Allora la Selvaggia, più tosto un poco baldanzosetta che no, rispose:
Poco giudicio bisogna in questa cosa, perciò che ciascuno ci ha dentro la sua
opinione e a chi piace la bruna e a chi la bianca; e interviene di noi donne come al
fondaco de' drappi e de' panni, che vi si spaccia sino al romagnuolo e insino al raso di
bavella. Bene, Selvaggia soggiunse Celso [725] , quando e' si parla
d'una bella, e' si parla d'una che piaccia a ognuno universalmente e non particolarmente a
questo e a quello; che, ben che la Nora piaccia a Tommaso suo così sconciamente, ella è
pure brutta quanto la può; e la mia comare, che era bellissima, il marito non la soleva
poter patire. Son forse i sangui che si affanno o che non affanno o qualche
altra occulta cagione; ma una bella universalmente, come sei tu, sarà forza che
piaccia a ognuno universalmente, come fai tu, se ben pochi piacciono a te, e io lo so.

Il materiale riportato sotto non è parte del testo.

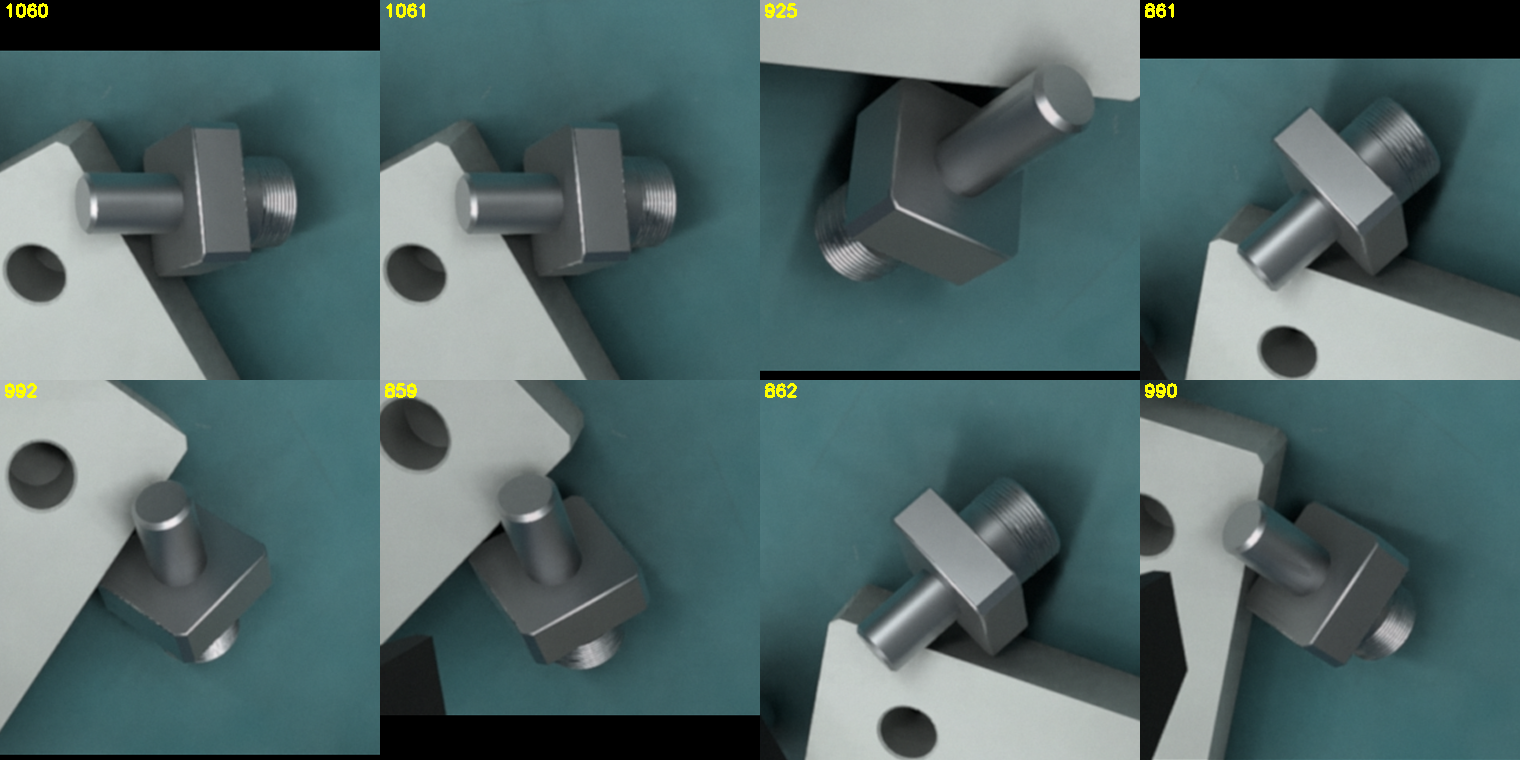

Egli è ben vero che, a voler essere bella perfettamente, e' ci bisognano molte cose, in
modo che rade se ne trovano che n'abbiano pur la metà . E la Selvaggia allora:
Le sono delle vostre di voi uomini, che non vi contenterebbe il mondo. Io udi
dire una volta che un certo Momo, non potendo in altro colpare la bella Venere, che e' le
biasimò non so che sua pianella . Allora disse Verdespina: Or vedi dove egli
l'aveva . E Celso ridendo soggiunse: E anche Stesicoro, nobilissimo poeta
siciliano, disse male di quella Elena, la quale con le sue eccessive
belleze mosse mille greche navi contro al gran regno di Troia . A cui subito mona
Lampiada: Sì, ma voi vedete bene che e' n'accecò e non riebbe la vista insino che
non si ridisse . E meritamente seguitò Celso ; perciò che la belleza
e le donne belle, e le donne belle e la belleza meritano d'esser comendate e tenute
carissime da ognuno; perciò che la donna bella è il più bello obietto che si rimiri, e
la belleza è il maggior dono che facesse Iddio all'umana creatura; con ciò sia che per
la di lei virtù noi ne indiriziamo l'animo alla contemplazione e per la contemplazione al
desiderio delle cose del cielo; onde ella è per saggio per arra stata mandata tra noi, ed
è di tanta forza e di tanto valore, ch'ella è stata posta da' savi per la prima e più
eccel- [726] lente cosa che sia tra i subietti amabili, anzi l'hanno chiamata la siede
stessa, il nido e lalbergo d'amore, d'amore dico, origine e fonte di tutti i commodi
umani. Per lei si vede l'uomo dimenticarsi di se stesso, e, veggendo un volto decorato di
questa celeste grazia, raccapricciarsili le membra, arricciarsili i capegli, sudare e
agghiacciare in un tempo, non altrimenti che uno, il quale, inaspettatamente veggendo una
cosa divina, è esagitato dal celeste furore, e finalmente in sé ritornato, col pensier
l'adora e con la mente si le 'nchina, e, quasi uno Iddio, conoscendola, se le dà in
vittima e in sacrificio in su l'altare del cuore della bella donna.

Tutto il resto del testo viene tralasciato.